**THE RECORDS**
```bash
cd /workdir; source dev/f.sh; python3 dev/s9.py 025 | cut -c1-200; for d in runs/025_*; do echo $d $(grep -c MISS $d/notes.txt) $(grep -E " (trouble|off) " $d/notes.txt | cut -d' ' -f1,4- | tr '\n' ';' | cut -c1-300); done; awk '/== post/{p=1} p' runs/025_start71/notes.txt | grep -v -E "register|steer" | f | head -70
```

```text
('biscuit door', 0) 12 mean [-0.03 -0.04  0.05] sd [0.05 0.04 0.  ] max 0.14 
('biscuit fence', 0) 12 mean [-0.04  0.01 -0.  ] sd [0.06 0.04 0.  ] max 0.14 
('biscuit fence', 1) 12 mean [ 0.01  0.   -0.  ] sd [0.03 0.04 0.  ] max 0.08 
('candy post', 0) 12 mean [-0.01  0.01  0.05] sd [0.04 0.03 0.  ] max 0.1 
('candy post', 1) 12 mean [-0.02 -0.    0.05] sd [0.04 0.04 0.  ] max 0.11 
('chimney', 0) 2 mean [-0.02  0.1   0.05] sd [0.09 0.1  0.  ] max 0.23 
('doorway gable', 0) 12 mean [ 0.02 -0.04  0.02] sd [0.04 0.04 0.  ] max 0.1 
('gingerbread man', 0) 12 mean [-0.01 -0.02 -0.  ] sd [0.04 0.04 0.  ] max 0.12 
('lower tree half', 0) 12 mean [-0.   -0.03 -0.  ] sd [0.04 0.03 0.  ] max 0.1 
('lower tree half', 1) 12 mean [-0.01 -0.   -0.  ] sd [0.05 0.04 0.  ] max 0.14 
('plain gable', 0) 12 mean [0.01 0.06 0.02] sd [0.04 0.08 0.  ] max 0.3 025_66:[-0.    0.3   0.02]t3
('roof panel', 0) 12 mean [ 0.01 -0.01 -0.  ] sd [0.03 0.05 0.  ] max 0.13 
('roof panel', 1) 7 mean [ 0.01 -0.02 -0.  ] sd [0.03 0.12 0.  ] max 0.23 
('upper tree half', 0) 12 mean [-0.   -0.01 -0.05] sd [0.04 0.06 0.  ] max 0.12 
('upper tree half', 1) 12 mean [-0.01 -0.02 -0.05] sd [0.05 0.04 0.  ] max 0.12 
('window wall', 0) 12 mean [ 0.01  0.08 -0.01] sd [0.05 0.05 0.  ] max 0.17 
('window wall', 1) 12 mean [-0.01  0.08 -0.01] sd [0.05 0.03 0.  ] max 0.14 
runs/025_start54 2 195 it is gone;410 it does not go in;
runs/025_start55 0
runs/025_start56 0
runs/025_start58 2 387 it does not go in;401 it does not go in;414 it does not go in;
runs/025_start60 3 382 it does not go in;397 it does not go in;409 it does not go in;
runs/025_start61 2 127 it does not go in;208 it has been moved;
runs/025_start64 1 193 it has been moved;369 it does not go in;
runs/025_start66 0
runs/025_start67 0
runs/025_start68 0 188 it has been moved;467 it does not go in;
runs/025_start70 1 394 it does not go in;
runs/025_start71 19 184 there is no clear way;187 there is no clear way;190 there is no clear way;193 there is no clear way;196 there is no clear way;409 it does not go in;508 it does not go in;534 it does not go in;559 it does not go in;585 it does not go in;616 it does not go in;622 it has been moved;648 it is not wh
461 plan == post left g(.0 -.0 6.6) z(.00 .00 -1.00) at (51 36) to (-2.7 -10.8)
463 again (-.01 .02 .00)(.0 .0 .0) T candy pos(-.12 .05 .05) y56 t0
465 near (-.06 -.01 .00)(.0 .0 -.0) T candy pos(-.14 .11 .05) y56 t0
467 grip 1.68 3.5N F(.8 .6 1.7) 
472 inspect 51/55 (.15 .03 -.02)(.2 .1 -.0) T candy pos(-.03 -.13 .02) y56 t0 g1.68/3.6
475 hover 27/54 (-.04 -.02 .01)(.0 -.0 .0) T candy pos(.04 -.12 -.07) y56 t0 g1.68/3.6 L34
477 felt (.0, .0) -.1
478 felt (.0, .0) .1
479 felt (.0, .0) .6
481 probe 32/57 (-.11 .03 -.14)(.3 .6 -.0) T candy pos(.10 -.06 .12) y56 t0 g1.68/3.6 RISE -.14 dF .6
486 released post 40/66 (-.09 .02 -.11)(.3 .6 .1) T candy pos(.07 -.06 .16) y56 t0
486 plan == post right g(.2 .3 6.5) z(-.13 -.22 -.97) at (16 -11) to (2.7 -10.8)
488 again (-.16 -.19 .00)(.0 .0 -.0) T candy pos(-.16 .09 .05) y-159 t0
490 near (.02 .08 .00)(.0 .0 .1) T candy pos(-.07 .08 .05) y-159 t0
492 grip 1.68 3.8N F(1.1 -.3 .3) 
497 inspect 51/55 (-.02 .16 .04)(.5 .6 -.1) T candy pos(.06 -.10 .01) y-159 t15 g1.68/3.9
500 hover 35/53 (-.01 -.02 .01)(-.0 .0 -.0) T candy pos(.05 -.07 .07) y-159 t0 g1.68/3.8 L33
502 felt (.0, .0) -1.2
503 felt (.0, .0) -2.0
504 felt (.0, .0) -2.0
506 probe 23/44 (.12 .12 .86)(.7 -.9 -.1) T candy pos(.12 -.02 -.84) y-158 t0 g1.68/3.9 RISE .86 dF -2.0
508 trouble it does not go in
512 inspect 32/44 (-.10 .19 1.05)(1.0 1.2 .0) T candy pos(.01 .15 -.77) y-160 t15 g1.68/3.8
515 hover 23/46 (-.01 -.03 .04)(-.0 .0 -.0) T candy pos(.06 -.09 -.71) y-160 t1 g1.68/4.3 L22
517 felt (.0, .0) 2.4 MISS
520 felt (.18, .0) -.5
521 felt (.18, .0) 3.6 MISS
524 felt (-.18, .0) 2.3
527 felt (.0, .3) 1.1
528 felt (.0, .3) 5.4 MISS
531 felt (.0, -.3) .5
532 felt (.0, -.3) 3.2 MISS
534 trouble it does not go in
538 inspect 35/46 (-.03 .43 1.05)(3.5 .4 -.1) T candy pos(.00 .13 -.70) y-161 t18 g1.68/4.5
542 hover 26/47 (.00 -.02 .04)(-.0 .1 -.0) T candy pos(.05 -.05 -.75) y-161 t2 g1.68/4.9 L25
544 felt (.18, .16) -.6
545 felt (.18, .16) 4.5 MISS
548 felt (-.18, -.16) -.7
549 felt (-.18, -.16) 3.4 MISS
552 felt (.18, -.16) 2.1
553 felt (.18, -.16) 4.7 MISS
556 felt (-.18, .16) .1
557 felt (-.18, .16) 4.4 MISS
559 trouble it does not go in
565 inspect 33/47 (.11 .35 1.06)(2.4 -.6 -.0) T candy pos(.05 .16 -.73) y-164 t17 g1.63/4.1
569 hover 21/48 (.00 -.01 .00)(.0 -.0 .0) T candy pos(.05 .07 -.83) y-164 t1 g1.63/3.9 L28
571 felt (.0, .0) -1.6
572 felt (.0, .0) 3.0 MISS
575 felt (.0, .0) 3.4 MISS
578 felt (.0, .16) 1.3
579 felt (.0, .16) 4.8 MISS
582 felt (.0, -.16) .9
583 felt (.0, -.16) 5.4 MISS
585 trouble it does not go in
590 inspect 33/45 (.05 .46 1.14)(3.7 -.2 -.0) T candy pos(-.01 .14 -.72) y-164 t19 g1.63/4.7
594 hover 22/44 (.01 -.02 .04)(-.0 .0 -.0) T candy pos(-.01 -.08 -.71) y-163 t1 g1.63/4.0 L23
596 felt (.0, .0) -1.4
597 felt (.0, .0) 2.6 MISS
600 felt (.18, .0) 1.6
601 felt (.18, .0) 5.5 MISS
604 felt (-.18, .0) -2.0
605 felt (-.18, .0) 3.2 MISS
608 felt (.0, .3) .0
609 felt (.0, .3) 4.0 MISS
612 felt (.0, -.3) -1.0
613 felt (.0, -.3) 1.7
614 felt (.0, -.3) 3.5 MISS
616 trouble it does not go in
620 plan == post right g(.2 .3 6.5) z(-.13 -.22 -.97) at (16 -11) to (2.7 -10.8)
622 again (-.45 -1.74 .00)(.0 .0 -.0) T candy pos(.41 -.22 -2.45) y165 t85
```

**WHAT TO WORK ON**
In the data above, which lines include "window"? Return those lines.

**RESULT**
('window wall', 0) 12 mean [ 0.01  0.08 -0.01] sd [0.05 0.05 0.  ] max 0.17 
('window wall', 1) 12 mean [-0.01  0.08 -0.01] sd [0.05 0.03 0.  ] max 0.14 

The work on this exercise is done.